Robyn | November 25th, 2008 at 3:33 pm
[...] second article is up at Work It Mom. Feel free to take a gander. Posted by amanda Filed in What About [...]
kickyboots.com » Blog Archive » Redirection | November 25th, 2008 at 3:51 pm
I have five kids (age 2 to 15) and work outside the home… some days, “sane” loses out in favor of “alive.”
DVDs, crafts that are very hands on, reading books, dancing around the living room, and hot bubble baths help, though!
Lylah | November 25th, 2008 at 3:56 pm
Oh Amanda, thanks for popping my large and fluffy balloon of illusionism that when this baby is born it’s going to be roses and laguther, full nights sleep and less work. Here I was thinking my house would be clean all the time once I could see my feet again. Couldn’t you just lie a little and say it’s simple?

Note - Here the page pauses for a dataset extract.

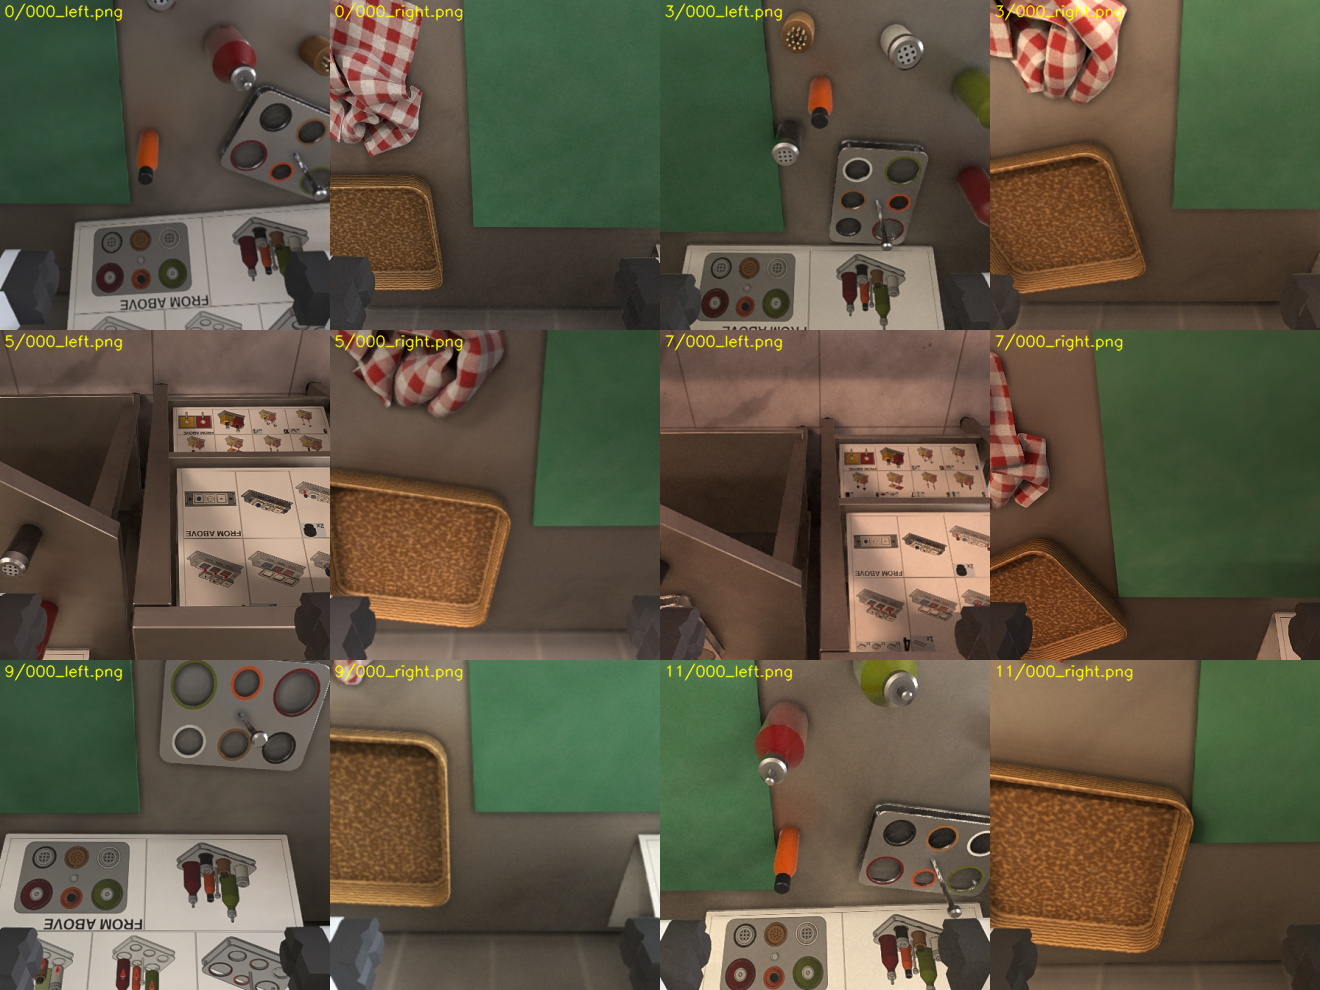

Haha, sounds like some great tips, that I’ll be sure to snag onto when the time comes that I’ve got more to do that run back and forth after a toddler for 8 hours or go to work.
Ashley | November 25th, 2008 at 5:26 pm
I agree with you on all of those. I’ve used TV to save my sanity before too (and to get a couple more minutes (hours?) of sleep). By the time Kaylie (now 7) was 18-months-old, she could tell which videos (we didn’t have a DVD player yet) were which without looking at the cases. Smart or over-TV’d? I’m going with smart.
I look forward to nap time every. single. day.
Mrs. Wilson | November 25th, 2008 at 7:01 pm
Tranquilizers.
Swistle | November 25th, 2008 at 8:07 pm
Well said…I totally agree with ever freaking word you said. LOVE IT!
Rachel | November 25th, 2008 at 10:12 pm
GOD BLESS THE TREEHOUSE CHANNEL.
And I only have one kid…
loved this post!
joyce | November 25th, 2008 at 10:24 pm
I only have one child, but yesterday I didn’t venture out of the house all day ~ big mistake. HUGE! So, must get out daily. Hello, Starbucks! And a playpen + Cheerios+ Baby Einstein = mommy gets a shower and gets ready! That is my saving grace.
Lisa | November 27th, 2008 at 3:52 am
You are awesome! I wish you lived closer to me…
This is a great piece - glad I’m not the only one guilty of the TV thing! No matter that I only have one kid!!